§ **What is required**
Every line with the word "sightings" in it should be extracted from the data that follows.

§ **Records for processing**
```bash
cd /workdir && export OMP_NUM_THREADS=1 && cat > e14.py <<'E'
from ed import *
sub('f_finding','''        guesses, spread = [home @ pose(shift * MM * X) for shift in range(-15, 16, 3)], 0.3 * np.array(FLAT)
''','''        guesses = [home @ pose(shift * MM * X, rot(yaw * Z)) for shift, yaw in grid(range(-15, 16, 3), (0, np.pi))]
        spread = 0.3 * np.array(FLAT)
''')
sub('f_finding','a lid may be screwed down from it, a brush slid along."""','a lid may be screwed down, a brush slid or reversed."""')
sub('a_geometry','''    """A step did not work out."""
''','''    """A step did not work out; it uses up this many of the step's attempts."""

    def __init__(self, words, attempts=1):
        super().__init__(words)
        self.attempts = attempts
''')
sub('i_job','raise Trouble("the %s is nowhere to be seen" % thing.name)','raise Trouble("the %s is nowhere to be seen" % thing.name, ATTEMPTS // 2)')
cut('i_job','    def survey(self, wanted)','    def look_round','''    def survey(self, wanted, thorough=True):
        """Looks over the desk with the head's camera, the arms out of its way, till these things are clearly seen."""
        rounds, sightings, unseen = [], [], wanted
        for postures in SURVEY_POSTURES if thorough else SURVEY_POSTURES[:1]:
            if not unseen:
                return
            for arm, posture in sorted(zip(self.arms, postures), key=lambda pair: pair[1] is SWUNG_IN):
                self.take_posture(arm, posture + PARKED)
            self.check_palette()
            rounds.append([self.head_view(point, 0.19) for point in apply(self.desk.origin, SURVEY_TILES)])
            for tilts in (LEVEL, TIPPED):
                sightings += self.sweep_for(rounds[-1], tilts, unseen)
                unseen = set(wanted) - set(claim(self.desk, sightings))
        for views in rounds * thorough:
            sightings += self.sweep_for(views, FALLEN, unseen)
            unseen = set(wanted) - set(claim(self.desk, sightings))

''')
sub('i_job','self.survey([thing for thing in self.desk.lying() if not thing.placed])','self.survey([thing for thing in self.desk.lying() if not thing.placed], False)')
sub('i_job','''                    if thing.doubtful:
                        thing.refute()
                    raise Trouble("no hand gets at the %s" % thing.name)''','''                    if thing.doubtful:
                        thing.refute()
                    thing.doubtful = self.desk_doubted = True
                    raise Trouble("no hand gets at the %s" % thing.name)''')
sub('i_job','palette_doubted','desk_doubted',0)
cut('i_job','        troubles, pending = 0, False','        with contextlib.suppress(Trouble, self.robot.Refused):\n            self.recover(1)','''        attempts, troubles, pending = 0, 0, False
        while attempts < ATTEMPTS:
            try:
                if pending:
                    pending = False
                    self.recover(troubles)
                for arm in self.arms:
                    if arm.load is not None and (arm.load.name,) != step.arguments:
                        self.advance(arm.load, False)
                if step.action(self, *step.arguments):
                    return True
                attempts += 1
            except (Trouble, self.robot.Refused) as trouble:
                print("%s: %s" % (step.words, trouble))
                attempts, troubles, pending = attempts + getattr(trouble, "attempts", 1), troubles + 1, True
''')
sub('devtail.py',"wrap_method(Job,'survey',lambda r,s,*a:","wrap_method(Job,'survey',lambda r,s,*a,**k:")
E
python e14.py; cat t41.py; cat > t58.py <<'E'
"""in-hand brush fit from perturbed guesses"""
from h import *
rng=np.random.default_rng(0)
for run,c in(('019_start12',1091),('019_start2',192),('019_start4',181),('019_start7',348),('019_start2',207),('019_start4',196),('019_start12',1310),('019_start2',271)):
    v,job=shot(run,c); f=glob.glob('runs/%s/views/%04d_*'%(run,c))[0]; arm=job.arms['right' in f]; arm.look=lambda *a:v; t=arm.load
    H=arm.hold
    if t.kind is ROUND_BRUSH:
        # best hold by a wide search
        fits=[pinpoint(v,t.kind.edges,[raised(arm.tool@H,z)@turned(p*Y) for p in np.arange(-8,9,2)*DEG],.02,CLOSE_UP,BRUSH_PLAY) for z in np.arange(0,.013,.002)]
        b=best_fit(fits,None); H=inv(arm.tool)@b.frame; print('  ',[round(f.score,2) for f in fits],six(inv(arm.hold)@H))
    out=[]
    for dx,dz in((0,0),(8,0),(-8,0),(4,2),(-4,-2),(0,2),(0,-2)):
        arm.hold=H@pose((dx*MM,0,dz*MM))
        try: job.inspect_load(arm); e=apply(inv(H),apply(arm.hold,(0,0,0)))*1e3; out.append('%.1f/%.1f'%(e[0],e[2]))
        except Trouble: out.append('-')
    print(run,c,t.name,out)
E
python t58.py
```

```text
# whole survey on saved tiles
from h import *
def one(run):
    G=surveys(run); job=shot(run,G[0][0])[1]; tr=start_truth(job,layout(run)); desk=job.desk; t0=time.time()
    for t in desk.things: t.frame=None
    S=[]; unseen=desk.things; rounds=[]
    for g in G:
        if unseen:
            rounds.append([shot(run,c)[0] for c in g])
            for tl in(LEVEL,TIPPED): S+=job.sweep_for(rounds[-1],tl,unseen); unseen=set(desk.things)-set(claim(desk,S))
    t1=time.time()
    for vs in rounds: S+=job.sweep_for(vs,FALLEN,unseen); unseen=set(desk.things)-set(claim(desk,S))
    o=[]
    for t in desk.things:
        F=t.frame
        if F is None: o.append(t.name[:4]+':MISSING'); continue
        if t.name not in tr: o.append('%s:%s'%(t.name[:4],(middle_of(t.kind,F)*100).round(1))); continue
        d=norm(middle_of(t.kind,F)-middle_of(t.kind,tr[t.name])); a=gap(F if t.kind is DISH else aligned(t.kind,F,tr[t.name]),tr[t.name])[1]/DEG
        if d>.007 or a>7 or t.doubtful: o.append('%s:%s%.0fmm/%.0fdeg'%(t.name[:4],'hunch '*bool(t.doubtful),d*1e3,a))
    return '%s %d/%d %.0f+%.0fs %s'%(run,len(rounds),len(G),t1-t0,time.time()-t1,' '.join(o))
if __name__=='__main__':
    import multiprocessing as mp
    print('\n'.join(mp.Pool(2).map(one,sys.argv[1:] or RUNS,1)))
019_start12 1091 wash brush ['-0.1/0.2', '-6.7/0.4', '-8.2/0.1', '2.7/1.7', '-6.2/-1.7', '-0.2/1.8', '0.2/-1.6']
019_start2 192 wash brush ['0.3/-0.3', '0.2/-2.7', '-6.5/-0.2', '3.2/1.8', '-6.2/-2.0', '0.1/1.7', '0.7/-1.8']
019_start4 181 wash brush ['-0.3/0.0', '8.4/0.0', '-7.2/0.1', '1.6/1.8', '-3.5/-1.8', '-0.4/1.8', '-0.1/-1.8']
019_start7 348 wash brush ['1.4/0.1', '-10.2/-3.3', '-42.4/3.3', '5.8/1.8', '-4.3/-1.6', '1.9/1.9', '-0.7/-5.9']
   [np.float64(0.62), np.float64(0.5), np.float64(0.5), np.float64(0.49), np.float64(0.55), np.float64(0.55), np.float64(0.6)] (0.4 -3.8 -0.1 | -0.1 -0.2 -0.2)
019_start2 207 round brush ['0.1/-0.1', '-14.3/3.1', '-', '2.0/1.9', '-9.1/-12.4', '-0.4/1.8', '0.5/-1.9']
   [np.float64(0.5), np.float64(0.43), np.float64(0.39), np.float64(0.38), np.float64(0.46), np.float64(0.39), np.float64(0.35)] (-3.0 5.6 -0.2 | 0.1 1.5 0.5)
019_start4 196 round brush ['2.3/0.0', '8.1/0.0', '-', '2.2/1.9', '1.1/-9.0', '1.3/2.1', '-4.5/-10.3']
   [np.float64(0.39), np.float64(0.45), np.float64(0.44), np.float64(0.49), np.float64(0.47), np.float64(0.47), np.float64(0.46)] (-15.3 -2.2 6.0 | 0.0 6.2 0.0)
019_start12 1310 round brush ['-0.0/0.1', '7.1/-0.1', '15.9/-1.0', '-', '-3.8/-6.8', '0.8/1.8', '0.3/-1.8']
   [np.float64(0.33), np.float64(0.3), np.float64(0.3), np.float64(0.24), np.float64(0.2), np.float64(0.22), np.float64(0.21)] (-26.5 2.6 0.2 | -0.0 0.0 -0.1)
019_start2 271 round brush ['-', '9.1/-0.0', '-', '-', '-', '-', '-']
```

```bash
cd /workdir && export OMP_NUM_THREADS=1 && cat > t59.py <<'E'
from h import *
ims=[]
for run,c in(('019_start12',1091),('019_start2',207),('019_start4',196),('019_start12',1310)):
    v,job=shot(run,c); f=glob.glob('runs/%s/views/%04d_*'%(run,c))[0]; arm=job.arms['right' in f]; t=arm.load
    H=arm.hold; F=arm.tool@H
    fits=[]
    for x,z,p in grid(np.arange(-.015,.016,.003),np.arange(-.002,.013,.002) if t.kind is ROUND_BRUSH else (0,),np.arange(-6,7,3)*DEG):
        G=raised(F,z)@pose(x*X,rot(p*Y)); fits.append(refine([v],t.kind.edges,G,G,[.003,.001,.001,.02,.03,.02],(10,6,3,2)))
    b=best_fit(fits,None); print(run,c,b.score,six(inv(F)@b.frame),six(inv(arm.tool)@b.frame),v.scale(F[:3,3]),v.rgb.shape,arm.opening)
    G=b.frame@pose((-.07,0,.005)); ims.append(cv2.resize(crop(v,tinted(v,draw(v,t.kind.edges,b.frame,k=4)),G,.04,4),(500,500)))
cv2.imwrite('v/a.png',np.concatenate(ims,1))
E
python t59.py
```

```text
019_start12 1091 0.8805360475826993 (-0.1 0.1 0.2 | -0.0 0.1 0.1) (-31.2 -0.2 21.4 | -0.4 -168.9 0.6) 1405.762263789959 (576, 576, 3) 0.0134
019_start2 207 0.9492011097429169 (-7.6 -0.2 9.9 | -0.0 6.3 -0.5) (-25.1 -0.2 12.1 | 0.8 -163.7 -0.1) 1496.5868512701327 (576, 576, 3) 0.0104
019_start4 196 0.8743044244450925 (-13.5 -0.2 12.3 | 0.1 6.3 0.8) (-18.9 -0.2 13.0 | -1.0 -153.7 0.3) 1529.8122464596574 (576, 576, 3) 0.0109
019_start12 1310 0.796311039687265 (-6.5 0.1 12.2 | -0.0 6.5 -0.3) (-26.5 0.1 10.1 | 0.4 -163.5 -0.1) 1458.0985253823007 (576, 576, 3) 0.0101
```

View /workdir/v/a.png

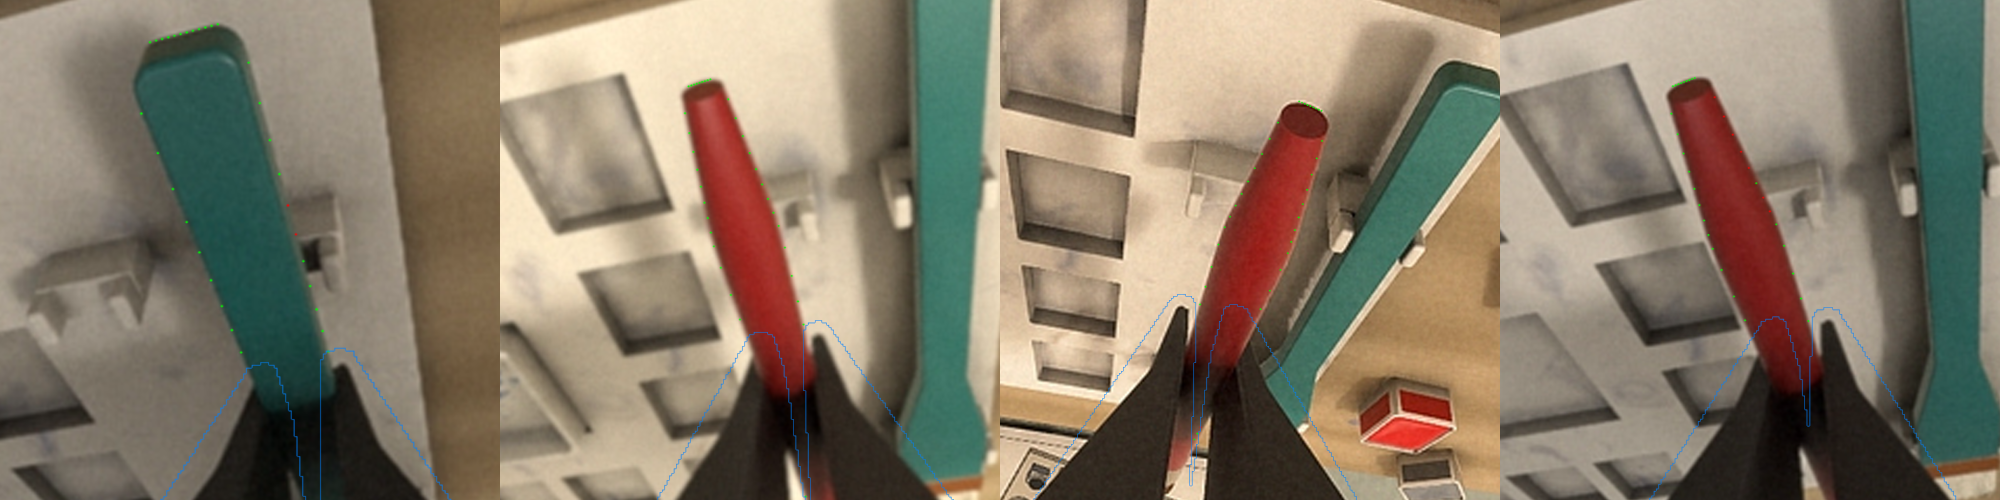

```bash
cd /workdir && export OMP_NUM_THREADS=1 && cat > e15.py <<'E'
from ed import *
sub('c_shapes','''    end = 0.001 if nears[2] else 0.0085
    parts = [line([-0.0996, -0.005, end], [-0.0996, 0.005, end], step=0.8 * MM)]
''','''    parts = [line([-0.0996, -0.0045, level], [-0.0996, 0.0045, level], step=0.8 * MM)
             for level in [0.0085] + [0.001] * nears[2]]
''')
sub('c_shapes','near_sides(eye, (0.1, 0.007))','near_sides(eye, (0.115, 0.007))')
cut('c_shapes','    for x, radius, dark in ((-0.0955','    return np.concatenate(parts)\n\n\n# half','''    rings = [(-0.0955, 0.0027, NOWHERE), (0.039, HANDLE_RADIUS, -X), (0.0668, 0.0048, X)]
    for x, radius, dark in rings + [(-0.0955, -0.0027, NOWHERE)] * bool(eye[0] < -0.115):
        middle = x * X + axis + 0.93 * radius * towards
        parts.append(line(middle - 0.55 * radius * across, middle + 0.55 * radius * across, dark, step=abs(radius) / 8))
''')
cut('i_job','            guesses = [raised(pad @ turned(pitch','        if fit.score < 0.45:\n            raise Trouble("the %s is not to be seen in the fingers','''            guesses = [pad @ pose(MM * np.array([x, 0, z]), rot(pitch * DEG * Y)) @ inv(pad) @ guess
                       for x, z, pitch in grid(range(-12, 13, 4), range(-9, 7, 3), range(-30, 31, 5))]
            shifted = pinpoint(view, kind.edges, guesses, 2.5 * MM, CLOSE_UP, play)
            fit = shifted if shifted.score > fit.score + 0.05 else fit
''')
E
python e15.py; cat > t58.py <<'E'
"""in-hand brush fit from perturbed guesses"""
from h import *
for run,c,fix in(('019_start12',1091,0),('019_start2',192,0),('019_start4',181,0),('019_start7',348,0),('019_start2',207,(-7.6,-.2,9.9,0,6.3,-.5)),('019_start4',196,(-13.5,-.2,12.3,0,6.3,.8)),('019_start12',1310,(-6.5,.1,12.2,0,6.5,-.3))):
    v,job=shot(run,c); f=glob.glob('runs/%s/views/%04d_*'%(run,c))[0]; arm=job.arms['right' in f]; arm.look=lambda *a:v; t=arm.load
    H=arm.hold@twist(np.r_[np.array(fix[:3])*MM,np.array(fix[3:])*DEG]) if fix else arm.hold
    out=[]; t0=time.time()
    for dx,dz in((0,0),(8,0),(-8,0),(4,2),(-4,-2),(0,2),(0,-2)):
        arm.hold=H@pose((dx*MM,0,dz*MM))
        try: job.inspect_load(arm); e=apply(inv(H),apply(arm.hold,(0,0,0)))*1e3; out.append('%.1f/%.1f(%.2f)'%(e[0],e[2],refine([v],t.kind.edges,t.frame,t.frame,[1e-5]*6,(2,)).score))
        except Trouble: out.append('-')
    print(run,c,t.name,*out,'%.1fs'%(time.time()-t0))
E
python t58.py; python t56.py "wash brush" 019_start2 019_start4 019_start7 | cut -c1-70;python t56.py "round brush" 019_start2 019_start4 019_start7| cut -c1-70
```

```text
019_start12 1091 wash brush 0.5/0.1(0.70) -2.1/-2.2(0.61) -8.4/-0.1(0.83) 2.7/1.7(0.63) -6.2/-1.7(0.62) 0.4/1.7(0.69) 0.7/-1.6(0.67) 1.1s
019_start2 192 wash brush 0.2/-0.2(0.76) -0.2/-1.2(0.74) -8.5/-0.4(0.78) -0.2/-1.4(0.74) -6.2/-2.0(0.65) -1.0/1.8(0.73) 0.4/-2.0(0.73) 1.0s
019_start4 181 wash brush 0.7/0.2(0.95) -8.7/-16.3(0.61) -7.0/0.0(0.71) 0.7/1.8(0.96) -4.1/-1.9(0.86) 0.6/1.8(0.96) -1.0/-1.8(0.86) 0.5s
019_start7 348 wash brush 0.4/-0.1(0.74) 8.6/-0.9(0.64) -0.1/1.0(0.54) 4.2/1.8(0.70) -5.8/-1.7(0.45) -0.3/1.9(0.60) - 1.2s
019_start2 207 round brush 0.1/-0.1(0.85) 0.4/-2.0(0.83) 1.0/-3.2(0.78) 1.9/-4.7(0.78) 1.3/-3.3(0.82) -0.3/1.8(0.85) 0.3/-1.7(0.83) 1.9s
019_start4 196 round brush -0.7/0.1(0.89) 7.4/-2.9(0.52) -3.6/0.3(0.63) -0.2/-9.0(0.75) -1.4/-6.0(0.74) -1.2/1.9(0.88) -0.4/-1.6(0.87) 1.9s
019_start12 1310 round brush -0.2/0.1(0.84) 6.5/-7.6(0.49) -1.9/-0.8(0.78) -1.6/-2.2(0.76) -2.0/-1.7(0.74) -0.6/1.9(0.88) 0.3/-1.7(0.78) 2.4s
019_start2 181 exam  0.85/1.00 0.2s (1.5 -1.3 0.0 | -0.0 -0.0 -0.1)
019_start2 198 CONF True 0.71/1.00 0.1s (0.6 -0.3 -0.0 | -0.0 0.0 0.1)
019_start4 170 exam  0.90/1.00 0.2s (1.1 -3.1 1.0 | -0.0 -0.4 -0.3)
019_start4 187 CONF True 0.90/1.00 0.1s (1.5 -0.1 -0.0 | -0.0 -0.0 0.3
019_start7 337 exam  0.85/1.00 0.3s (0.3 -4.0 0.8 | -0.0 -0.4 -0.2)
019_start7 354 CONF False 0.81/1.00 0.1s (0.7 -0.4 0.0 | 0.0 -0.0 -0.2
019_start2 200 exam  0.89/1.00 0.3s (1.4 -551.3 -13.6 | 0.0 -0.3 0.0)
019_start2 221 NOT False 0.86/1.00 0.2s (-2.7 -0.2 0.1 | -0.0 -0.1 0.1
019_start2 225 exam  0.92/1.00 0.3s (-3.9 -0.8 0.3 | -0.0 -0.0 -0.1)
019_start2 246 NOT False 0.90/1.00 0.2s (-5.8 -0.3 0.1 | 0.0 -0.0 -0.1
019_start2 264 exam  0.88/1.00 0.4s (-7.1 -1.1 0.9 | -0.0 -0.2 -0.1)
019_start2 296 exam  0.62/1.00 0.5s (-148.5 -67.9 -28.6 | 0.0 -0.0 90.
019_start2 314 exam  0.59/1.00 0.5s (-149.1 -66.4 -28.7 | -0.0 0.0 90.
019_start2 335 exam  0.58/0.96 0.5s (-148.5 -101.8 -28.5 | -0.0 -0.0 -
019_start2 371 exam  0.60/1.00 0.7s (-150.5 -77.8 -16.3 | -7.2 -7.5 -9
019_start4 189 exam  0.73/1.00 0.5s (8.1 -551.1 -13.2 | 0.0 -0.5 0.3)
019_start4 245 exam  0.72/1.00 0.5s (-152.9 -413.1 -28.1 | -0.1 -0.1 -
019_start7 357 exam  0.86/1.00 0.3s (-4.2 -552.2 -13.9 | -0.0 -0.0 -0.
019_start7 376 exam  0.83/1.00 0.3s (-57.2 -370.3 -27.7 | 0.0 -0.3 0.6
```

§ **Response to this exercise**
        rounds, sightings, unseen = [], [], wanted
                sightings += self.sweep_for(rounds[-1], tilts, unseen)
                unseen = set(wanted) - set(claim(self.desk, sightings))
            sightings += self.sweep_for(views, FALLEN, unseen)
            unseen = set(wanted) - set(claim(self.desk, sightings))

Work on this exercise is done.